- 著 リサ メイスン/
- 販売元/出版社 早川書房
- 発売日 1992-12
SFというよりも未来社会を舞台とした普通の小説といった感じだった。月並みな表現かも知れないのだが読んでいてさっぱりワンダーを感じさせないのだ。
これをそっくりそのまま現代に移し替えるのはちょっと困難なのだがしかし、置き換えてしまってもやりたかったことは出来るんじゃないのかともおもってしまう。
そう思わせる理由の一つとして、中途半端に古びてしまっているせいもあるのかもしれない。
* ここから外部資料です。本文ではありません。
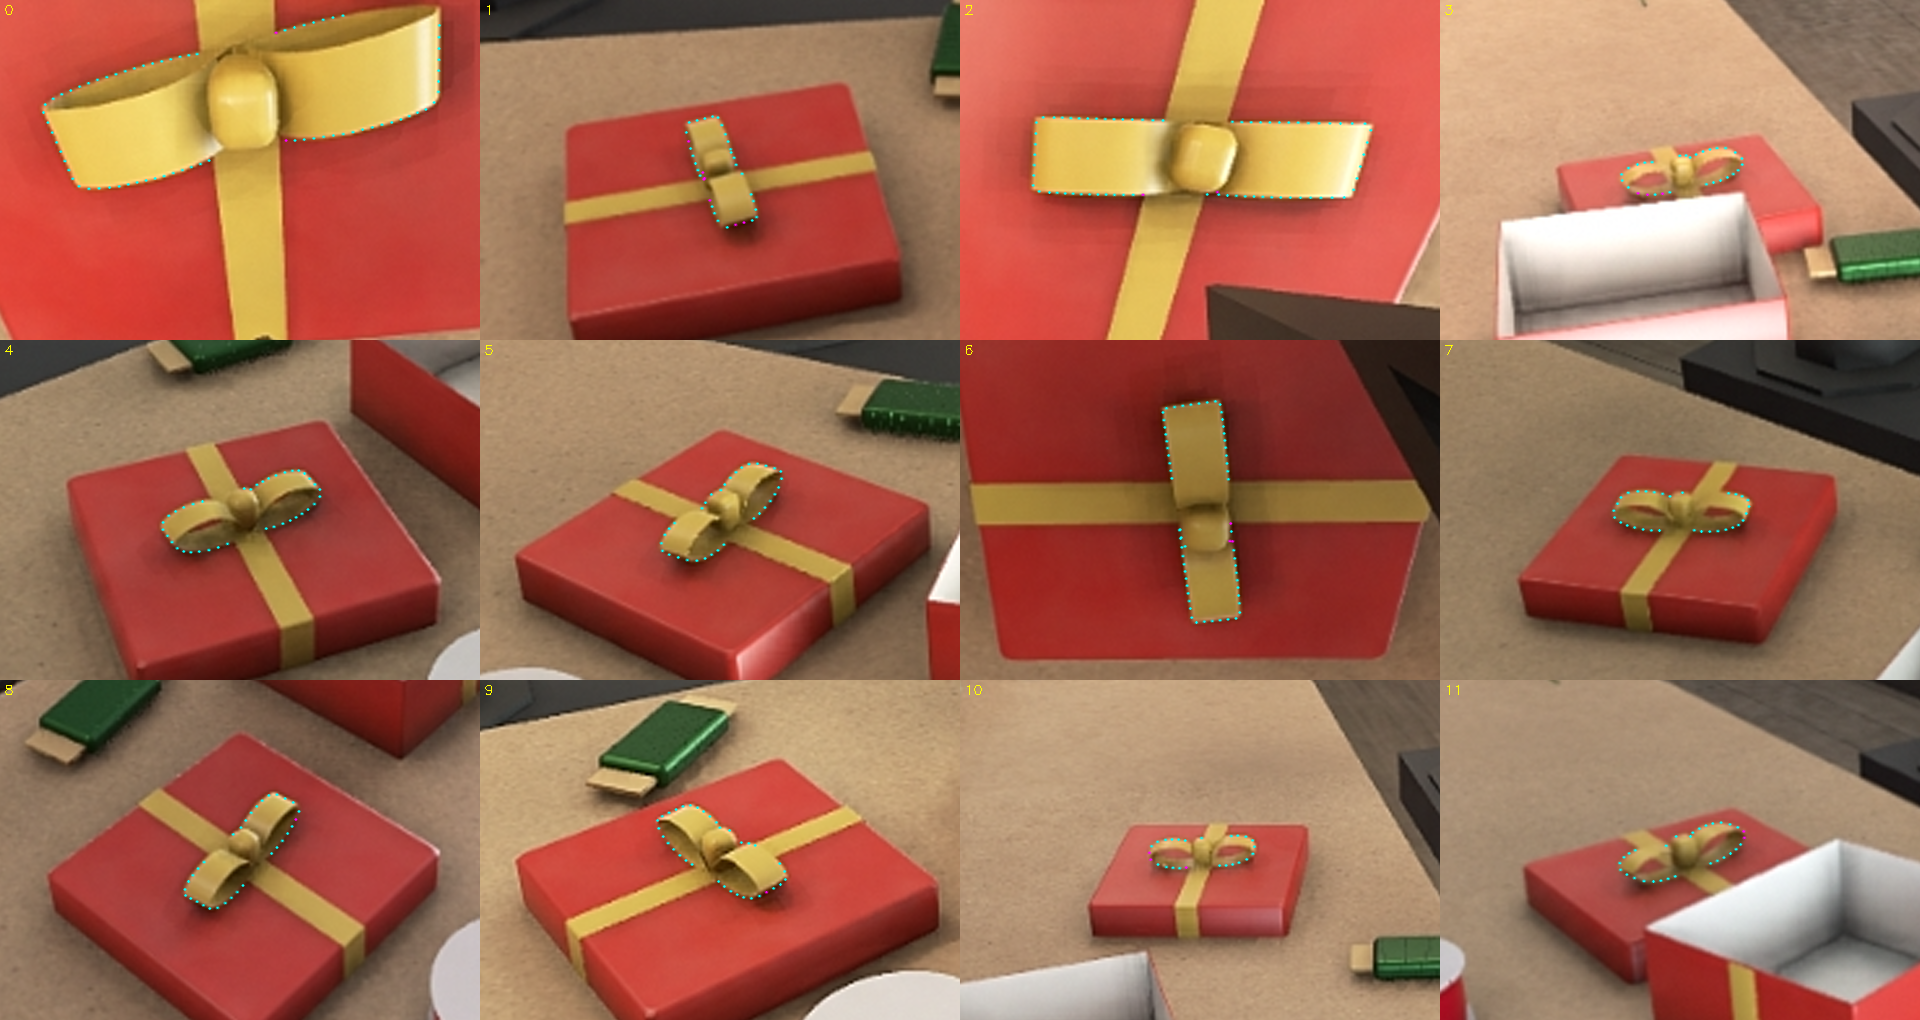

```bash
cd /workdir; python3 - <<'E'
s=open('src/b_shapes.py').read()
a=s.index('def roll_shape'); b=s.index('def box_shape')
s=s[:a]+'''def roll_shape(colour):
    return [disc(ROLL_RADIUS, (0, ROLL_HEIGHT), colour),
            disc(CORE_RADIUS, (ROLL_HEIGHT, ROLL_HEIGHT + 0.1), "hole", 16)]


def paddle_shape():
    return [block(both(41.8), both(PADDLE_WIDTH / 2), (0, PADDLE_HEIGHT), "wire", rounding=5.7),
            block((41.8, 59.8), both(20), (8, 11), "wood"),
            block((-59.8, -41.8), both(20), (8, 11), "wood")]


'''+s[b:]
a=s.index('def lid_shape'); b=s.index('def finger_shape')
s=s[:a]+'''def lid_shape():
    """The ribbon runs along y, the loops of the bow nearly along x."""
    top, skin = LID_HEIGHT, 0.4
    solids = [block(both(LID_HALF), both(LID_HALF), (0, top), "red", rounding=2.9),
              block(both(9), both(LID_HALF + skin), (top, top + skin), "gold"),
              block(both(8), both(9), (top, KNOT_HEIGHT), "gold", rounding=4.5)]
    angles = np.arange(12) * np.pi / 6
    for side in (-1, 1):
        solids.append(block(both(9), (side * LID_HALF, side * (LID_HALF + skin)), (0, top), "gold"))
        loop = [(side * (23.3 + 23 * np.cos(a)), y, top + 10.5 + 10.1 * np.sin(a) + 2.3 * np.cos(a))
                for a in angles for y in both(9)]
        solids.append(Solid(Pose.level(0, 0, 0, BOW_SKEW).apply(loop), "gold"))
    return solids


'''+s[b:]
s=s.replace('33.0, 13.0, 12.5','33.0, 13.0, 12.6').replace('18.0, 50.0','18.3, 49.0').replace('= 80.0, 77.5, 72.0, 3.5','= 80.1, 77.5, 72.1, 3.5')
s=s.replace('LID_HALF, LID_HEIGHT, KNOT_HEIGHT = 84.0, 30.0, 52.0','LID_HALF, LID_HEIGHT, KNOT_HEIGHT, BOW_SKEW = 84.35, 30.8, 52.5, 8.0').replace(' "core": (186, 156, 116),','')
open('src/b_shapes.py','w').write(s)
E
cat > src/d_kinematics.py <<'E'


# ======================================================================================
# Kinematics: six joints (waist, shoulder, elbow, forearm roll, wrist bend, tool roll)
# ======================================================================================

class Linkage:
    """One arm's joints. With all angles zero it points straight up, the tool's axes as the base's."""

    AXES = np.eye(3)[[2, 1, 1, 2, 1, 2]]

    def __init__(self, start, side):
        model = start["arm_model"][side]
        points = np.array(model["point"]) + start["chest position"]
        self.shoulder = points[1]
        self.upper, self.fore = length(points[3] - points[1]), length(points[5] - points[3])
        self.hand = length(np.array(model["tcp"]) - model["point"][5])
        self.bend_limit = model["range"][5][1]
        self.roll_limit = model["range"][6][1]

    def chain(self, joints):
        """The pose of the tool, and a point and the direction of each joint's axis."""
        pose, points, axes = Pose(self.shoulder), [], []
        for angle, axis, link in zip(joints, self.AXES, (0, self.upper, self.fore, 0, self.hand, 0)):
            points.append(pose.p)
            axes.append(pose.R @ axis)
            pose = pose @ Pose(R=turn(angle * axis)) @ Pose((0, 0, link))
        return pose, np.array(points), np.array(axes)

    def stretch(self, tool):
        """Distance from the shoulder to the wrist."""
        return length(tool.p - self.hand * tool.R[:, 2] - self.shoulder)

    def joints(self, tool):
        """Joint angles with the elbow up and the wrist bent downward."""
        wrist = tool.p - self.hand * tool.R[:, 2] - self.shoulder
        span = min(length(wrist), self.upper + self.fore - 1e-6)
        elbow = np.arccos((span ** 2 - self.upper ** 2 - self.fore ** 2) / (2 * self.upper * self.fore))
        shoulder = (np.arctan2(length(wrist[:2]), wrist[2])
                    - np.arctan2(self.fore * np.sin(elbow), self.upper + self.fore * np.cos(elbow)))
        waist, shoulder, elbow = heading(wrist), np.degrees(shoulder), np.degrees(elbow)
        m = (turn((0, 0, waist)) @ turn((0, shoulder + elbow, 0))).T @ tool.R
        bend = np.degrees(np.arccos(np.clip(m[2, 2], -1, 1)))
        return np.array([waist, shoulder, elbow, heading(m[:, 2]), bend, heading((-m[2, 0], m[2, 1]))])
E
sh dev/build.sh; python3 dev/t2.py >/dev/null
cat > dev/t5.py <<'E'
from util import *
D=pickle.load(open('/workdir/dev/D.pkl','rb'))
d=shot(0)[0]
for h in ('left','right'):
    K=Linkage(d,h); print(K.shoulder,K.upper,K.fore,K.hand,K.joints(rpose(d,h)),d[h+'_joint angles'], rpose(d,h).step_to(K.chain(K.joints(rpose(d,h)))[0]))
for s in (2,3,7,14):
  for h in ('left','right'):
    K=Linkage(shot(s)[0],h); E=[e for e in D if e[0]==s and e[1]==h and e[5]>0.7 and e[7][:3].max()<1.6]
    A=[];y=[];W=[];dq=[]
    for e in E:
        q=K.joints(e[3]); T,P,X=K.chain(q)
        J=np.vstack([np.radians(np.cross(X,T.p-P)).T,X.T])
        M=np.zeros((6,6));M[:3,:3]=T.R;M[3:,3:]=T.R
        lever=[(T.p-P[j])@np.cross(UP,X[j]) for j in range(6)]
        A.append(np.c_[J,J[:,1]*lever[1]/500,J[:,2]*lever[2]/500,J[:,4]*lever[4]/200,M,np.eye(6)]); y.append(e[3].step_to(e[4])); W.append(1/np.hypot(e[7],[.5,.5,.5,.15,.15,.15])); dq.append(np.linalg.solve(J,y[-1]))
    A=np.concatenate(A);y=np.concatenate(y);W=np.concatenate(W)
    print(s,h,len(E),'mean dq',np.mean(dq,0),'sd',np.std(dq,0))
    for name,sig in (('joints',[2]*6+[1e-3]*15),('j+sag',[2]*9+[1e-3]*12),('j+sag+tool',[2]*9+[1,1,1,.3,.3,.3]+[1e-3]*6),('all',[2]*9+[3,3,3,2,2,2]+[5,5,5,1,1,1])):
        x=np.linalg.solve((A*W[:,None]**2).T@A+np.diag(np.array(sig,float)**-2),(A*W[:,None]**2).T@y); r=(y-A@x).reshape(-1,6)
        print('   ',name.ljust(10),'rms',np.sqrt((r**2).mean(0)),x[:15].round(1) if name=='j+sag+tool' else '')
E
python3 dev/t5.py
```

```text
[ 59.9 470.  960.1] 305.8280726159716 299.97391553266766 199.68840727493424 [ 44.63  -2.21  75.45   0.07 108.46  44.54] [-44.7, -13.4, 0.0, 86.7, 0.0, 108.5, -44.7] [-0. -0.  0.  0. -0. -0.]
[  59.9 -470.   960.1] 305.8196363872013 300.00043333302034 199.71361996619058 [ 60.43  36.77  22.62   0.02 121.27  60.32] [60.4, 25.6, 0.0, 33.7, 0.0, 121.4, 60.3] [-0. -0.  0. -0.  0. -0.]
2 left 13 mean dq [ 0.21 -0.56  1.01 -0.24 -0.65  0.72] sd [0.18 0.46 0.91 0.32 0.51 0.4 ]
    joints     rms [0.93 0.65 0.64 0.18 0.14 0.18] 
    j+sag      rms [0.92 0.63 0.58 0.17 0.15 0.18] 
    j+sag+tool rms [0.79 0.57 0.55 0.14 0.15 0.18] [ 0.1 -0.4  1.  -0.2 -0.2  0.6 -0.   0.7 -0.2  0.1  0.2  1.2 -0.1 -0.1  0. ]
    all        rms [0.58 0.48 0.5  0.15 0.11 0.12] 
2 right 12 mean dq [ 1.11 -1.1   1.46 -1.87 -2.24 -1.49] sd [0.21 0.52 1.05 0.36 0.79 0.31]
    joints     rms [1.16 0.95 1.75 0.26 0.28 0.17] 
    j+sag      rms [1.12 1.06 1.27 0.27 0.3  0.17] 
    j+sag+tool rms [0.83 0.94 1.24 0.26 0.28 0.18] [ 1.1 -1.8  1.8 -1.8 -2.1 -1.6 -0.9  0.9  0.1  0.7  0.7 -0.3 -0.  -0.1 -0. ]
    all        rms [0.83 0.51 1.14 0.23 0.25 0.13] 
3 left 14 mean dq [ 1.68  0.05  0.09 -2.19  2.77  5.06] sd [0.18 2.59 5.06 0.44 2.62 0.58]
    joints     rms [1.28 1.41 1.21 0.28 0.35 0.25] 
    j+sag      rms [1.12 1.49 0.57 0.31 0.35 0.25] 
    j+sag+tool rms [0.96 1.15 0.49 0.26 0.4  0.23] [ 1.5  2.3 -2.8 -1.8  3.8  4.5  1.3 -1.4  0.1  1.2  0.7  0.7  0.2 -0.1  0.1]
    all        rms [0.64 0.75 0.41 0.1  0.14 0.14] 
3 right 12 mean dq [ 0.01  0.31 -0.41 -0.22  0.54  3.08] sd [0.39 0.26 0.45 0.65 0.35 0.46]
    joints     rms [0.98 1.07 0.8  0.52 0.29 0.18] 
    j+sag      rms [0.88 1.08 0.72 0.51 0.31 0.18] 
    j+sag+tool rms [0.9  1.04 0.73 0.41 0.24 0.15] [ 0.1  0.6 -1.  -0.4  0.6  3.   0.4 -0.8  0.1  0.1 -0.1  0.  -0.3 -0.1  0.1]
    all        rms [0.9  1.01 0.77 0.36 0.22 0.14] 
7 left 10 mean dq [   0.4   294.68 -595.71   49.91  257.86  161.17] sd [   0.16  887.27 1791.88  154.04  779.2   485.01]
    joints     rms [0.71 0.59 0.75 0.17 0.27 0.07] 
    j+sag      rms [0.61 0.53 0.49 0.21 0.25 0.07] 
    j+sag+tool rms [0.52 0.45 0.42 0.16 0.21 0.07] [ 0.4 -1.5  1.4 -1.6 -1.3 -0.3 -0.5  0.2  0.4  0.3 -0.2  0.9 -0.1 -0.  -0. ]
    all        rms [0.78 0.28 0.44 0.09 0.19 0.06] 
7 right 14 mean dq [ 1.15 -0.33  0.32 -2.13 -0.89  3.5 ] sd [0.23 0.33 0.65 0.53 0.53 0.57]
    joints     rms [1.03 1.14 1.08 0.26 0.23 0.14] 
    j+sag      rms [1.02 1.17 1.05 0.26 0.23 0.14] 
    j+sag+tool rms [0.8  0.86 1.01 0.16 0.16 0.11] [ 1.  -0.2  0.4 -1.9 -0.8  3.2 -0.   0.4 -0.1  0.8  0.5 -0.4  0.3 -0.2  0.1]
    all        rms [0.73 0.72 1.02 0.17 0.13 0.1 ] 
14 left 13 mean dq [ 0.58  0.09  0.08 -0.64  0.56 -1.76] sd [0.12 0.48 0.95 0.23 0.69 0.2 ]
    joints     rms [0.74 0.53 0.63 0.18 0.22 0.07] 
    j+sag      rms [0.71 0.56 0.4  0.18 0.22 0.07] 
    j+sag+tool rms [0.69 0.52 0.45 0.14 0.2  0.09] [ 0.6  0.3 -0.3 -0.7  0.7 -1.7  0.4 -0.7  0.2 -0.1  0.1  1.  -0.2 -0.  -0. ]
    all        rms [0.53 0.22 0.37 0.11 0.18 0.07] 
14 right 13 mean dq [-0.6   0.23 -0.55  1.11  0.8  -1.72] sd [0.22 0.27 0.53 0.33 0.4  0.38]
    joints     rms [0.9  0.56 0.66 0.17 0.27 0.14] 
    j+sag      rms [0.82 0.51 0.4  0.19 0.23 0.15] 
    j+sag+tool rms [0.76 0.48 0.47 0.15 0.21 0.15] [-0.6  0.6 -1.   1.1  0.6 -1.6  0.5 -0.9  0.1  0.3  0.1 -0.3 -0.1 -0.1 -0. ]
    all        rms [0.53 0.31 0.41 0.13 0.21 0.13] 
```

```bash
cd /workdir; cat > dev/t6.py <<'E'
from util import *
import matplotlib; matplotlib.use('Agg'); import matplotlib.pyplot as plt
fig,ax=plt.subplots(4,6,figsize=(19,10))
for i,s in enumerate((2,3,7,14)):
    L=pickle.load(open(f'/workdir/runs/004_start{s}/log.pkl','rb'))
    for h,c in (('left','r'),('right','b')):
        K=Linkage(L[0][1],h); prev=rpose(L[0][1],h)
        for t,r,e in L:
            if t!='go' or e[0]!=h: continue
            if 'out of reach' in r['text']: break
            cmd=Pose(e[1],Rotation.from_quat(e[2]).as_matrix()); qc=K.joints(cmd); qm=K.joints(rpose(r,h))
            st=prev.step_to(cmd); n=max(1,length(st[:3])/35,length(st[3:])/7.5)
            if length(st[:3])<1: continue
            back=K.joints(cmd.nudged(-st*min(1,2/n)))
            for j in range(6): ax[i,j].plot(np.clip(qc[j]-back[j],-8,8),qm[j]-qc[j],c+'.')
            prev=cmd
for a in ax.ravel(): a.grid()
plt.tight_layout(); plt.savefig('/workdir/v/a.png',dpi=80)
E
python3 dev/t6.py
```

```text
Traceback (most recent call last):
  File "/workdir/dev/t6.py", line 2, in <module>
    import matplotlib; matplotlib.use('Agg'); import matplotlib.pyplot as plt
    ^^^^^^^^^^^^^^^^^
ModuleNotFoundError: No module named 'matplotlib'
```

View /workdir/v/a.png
舞台となるのは、大震災で一度壊滅した後に復興したサンフランシスコで、ここで描かれている未来の社会はかなり面白いのだが、サイバーパンク版「ガーンズバック連続体」といったところで、もう少し時間が経てば懐かしささえ感じさせてくれるに違いない。
もちろん事件の真相部分においてはSF的な面白さもあるのだが、読んでいるうちに邪魔になってくる。そこがこの本のSFとしての欠点なのだろう。
読後感は柾悟郎『ヴィーナス・シティ』かなり似ているので『ヴィーナス・シティ』が評価されたのならばこちらも同じように評価されてもいいのにとも思うのだが、今となってはSFとしては無理だろうなあ。